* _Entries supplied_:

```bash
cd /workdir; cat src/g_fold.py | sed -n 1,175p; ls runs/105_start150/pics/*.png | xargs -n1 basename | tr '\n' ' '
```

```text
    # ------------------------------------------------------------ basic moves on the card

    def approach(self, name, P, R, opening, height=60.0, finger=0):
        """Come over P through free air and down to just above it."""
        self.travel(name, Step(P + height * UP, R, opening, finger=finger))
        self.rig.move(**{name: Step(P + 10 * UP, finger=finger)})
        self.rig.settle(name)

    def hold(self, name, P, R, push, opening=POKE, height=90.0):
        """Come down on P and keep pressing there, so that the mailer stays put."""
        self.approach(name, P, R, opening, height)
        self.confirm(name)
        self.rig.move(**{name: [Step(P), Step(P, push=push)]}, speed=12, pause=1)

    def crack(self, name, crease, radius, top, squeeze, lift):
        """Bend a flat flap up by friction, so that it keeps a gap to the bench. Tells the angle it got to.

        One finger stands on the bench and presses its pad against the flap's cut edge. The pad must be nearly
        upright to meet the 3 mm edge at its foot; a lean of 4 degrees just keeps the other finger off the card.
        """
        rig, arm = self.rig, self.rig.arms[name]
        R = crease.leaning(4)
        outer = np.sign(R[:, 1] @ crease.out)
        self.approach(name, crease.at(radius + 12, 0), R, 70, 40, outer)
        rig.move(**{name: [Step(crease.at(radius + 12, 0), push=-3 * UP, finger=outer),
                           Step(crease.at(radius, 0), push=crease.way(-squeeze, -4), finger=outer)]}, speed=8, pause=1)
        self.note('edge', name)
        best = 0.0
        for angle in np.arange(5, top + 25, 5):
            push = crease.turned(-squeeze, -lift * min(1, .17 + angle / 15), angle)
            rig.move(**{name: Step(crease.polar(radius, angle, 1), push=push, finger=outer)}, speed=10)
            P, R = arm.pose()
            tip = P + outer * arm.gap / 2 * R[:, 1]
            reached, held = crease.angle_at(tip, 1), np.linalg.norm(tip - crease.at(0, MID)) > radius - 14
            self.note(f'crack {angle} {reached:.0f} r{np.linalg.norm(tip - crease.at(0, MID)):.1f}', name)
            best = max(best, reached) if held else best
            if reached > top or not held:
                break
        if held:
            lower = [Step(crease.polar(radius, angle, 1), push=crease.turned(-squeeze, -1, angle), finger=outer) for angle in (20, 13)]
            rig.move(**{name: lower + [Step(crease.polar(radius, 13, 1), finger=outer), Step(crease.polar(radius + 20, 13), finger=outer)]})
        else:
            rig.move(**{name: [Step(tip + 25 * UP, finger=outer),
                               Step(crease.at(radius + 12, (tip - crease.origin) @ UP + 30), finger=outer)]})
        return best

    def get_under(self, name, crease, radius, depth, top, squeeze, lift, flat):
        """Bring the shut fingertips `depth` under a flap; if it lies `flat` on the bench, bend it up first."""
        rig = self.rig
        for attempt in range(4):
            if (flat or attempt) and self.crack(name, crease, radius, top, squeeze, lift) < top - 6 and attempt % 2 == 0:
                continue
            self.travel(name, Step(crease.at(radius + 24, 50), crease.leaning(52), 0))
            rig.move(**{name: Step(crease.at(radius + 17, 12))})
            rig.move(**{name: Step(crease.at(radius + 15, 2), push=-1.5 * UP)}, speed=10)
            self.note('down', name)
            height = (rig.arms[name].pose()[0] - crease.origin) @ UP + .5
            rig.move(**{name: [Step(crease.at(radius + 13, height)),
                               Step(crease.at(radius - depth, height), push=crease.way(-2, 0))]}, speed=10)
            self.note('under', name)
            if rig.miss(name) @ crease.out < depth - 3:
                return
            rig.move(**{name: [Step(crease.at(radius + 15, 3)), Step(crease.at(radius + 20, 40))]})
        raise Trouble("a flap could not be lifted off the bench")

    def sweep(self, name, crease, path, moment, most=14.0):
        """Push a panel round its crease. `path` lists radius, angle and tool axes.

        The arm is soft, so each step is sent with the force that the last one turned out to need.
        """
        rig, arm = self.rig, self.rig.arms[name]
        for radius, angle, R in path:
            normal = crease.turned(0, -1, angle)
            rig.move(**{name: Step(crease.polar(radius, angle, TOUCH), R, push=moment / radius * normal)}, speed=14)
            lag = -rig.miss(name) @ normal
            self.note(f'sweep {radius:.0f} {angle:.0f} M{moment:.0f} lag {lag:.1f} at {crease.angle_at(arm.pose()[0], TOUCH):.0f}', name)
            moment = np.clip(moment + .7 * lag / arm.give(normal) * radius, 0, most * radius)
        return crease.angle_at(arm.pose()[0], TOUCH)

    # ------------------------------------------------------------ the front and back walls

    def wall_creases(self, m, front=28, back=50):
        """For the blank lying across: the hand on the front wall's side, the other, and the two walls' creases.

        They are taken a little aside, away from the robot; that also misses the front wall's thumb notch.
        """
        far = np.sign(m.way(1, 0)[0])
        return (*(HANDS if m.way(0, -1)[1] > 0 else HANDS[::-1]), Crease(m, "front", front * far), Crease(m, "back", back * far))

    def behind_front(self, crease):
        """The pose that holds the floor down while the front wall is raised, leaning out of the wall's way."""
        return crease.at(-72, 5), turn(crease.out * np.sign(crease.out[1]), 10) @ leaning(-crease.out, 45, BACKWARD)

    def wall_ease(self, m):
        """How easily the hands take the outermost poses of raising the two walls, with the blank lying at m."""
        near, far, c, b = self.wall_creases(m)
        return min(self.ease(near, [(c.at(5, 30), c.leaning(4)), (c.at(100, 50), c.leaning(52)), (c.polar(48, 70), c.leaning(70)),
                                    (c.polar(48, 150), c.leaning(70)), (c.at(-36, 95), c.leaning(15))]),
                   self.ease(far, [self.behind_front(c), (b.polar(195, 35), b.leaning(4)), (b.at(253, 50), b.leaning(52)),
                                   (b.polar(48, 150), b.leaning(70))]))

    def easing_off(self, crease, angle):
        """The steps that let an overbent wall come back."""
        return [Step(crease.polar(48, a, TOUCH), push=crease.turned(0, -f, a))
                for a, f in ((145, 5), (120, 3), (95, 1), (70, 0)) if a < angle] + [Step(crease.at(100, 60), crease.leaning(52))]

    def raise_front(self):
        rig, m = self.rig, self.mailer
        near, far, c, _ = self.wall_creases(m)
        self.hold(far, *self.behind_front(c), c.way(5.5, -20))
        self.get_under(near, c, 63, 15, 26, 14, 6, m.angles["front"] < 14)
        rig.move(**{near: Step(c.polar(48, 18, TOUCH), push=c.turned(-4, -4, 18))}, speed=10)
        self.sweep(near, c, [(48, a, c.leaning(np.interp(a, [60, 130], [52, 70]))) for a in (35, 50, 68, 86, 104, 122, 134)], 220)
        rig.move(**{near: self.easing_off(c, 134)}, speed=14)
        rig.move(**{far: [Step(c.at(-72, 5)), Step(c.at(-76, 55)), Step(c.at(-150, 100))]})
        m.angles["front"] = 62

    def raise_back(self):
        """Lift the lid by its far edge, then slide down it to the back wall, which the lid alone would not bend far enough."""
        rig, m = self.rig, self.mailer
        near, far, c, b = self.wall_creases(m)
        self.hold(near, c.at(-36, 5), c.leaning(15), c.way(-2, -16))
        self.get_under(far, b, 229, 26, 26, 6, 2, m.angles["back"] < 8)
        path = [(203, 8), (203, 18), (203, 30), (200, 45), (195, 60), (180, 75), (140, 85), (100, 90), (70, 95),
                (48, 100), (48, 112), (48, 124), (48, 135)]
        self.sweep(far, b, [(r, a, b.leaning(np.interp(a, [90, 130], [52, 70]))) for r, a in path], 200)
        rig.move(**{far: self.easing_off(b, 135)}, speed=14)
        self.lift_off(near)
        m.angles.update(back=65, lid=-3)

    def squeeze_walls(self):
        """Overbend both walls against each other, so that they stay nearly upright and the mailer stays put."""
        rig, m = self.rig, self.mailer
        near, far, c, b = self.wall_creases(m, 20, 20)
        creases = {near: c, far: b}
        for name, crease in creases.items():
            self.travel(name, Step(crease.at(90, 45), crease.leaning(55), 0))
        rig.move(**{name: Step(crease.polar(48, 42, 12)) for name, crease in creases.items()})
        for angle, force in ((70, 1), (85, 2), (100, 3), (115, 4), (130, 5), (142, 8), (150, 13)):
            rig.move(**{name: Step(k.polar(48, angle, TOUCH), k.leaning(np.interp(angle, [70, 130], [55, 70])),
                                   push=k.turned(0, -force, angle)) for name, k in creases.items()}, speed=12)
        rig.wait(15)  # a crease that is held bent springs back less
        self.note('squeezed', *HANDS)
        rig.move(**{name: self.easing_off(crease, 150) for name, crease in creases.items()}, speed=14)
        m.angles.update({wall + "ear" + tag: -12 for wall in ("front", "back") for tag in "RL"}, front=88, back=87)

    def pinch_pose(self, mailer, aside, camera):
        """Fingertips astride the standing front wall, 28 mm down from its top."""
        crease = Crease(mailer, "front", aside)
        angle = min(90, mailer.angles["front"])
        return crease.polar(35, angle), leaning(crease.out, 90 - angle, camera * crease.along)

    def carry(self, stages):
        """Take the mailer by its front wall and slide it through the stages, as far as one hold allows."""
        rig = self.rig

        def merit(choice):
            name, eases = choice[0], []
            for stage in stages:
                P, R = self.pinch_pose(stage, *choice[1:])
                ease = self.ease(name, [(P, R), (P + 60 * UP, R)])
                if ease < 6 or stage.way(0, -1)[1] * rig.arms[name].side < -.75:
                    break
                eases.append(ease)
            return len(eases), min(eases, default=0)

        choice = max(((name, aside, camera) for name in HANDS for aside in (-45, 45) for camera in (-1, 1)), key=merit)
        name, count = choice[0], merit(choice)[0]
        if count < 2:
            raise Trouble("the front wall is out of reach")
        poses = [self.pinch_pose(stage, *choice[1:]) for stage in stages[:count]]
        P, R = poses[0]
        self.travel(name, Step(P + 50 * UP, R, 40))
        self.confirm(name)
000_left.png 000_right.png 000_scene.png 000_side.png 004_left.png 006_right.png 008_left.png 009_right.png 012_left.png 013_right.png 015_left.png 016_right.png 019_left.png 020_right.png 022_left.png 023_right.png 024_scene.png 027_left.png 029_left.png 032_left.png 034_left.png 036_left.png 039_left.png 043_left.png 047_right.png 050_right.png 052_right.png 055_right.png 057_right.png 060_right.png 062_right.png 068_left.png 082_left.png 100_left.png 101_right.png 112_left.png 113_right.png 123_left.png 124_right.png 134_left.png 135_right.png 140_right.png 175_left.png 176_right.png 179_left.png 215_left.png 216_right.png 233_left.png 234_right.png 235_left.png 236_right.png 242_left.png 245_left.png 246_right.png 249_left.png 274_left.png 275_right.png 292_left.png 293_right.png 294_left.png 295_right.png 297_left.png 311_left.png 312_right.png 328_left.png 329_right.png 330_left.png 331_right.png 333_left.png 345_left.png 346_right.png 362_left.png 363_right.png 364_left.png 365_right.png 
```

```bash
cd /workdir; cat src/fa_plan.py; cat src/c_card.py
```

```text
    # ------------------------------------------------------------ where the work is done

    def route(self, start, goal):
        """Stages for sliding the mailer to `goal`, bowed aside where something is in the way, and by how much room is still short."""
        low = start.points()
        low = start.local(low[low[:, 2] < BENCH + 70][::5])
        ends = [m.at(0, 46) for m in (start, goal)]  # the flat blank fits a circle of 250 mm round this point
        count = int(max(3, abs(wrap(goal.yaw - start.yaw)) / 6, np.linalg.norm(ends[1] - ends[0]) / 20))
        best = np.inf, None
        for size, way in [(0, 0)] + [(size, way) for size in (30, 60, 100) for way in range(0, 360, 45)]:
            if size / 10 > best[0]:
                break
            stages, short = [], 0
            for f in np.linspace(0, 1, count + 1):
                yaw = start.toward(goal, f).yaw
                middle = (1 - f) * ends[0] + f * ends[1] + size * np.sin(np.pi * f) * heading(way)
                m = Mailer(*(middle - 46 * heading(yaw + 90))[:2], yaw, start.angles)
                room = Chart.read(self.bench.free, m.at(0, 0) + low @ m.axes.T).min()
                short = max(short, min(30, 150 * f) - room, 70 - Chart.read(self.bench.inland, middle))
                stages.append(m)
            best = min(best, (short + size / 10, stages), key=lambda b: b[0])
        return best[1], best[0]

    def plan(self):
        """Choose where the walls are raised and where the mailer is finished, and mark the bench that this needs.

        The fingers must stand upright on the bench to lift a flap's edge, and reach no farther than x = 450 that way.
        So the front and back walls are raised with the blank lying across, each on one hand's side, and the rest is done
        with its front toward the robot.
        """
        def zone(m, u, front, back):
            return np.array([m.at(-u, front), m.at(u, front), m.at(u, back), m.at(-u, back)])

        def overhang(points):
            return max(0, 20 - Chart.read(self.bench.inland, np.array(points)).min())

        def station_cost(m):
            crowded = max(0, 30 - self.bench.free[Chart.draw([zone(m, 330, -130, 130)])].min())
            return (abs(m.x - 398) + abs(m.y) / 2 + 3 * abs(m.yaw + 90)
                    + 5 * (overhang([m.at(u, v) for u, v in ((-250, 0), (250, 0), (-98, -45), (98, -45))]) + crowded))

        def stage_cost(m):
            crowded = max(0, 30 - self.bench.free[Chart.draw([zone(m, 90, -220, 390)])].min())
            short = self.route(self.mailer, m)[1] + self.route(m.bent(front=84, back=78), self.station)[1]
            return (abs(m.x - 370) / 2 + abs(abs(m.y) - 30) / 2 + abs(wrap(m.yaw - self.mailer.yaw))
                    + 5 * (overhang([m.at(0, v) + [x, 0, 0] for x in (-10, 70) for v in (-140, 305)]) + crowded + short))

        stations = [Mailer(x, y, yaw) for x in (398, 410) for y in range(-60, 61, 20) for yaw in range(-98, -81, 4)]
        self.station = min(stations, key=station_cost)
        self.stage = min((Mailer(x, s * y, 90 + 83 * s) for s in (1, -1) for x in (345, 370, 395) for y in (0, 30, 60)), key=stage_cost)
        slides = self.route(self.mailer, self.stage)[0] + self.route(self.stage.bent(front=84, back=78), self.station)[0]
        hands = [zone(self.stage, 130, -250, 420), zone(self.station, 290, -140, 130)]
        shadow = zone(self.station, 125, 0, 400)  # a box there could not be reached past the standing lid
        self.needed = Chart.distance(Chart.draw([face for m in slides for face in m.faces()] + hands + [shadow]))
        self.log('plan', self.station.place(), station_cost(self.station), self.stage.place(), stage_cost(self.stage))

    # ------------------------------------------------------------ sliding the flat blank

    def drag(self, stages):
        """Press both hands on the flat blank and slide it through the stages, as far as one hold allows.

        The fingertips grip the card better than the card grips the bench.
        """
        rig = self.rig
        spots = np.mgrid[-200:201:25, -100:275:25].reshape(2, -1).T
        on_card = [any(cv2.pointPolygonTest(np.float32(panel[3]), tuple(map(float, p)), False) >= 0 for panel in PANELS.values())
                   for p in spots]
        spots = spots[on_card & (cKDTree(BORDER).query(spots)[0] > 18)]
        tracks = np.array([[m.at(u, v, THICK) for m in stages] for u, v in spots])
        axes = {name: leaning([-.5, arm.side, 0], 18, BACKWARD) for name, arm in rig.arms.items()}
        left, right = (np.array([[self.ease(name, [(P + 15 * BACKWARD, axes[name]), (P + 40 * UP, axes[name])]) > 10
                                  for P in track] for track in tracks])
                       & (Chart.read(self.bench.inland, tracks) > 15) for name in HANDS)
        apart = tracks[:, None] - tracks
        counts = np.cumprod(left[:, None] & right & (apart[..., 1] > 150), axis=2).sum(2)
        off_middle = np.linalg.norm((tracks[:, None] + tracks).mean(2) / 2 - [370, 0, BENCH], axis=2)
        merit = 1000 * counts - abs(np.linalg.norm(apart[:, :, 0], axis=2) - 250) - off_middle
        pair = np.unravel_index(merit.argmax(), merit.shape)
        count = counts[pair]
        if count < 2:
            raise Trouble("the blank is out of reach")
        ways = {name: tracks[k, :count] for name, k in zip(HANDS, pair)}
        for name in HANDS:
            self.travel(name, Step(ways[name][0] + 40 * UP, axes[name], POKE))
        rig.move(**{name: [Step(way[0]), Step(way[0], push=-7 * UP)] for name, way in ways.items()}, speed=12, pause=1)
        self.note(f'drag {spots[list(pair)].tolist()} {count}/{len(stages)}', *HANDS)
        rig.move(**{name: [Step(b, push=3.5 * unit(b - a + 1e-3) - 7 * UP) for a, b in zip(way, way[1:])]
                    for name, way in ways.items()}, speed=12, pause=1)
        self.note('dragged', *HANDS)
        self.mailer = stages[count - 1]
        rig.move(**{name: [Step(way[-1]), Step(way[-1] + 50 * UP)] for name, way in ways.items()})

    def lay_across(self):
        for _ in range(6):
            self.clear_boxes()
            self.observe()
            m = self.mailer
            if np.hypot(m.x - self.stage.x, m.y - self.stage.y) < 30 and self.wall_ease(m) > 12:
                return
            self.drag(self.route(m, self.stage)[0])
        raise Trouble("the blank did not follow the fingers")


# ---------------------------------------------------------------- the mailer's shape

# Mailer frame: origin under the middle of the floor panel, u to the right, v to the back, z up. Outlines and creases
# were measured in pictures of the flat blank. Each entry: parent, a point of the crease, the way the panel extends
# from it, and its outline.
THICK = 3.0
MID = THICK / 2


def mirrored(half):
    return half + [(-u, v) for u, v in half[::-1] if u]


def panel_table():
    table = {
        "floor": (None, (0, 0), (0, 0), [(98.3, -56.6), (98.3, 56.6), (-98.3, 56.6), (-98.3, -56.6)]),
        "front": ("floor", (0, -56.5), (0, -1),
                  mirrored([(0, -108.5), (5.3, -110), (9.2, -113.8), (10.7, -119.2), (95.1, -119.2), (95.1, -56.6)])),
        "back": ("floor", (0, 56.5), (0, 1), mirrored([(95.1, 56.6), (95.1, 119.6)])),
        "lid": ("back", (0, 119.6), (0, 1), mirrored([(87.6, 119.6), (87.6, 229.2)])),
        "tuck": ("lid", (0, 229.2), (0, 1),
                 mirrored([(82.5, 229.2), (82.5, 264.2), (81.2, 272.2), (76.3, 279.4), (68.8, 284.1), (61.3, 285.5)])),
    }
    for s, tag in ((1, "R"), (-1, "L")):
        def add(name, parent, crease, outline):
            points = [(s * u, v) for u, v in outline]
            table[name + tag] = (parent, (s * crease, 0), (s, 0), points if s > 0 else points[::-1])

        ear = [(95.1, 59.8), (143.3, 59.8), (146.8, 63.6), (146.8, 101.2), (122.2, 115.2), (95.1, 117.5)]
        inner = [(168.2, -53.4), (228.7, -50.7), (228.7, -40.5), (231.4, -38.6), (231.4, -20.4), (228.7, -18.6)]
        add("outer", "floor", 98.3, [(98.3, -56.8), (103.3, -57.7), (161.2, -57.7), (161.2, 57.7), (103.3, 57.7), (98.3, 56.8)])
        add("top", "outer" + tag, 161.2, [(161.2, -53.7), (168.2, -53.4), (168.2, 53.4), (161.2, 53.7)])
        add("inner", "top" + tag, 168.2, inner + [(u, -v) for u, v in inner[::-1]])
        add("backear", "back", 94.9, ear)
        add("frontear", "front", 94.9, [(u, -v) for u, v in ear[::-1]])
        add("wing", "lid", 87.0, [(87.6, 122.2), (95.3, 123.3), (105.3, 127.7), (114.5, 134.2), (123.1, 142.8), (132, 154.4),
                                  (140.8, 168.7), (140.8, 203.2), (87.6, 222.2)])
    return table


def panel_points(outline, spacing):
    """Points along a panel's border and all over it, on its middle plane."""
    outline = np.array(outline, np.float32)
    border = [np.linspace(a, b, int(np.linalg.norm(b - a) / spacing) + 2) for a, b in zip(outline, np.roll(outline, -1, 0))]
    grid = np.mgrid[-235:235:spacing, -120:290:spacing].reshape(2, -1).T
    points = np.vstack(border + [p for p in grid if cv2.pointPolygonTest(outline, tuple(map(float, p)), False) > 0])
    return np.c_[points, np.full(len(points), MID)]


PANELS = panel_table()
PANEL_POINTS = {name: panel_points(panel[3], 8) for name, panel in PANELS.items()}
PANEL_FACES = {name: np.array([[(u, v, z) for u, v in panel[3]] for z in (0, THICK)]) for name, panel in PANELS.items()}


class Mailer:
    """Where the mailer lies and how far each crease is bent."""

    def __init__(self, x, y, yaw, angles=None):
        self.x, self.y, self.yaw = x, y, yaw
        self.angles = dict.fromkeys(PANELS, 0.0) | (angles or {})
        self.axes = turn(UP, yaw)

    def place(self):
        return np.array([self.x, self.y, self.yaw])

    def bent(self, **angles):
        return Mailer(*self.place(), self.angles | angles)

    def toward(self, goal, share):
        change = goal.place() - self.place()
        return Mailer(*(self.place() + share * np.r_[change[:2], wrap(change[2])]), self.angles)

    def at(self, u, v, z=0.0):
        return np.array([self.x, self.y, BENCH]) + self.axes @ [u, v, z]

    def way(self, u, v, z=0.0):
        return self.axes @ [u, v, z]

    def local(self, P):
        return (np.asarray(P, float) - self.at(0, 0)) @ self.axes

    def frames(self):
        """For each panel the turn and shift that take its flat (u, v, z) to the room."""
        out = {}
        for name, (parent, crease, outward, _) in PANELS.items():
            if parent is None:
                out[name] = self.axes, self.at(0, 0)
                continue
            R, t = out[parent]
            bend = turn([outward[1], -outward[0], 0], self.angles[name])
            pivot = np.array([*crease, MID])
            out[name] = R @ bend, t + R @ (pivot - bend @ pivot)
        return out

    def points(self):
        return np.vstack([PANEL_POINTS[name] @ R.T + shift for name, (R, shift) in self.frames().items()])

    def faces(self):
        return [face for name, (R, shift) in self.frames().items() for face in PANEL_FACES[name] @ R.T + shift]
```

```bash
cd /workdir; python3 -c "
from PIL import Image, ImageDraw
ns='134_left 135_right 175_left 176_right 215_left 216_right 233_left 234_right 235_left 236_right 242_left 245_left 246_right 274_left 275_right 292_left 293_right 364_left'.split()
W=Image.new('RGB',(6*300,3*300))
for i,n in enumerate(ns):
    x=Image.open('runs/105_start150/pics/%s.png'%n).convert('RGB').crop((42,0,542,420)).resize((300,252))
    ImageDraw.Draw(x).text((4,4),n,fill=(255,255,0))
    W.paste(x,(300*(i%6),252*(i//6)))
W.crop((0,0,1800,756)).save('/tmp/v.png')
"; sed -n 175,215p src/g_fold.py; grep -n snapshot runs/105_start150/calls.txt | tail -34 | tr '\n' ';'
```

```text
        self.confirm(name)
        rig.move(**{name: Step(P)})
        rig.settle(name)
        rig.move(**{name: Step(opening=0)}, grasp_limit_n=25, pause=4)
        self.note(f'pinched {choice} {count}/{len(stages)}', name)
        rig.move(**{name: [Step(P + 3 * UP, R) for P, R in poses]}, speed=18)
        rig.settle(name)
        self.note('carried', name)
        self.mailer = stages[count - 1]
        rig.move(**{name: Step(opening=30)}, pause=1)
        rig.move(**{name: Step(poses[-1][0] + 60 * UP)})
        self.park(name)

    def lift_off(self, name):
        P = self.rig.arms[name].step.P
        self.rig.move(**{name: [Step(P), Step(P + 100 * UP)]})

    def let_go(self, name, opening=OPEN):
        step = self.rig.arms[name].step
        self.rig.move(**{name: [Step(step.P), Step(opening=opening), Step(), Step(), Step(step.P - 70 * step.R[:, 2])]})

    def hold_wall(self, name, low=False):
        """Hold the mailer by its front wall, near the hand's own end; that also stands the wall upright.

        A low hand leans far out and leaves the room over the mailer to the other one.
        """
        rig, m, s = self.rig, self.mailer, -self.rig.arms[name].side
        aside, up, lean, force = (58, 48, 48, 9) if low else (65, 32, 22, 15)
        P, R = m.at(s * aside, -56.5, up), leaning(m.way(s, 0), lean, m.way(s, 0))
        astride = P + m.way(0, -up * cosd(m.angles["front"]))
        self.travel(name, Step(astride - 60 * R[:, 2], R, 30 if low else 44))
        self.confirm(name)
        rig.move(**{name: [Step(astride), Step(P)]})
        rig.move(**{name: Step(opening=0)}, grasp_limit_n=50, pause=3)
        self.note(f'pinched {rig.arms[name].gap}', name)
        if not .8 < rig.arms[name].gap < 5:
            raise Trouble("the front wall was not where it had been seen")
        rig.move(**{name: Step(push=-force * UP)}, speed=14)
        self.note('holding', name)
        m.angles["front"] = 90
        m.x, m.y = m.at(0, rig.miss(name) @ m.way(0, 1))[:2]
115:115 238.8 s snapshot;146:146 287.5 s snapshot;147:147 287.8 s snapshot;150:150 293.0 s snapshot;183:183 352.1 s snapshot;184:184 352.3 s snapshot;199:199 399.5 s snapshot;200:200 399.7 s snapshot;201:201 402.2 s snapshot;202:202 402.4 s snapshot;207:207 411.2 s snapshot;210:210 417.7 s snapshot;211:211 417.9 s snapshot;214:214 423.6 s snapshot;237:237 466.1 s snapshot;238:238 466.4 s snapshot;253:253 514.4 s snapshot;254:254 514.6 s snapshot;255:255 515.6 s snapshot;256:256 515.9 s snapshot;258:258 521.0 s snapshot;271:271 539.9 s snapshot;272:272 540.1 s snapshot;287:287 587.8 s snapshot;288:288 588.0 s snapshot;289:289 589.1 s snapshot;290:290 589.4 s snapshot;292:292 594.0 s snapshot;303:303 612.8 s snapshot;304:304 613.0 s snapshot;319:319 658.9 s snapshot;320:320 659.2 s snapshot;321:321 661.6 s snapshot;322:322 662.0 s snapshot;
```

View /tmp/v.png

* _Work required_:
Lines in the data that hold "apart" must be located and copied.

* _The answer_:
        apart = tracks[:, None] - tracks
        counts = np.cumprod(left[:, None] & right & (apart[..., 1] > 150), axis=2).sum(2)
        merit = 1000 * counts - abs(np.linalg.norm(apart[:, :, 0], axis=2) - 250) - off_middle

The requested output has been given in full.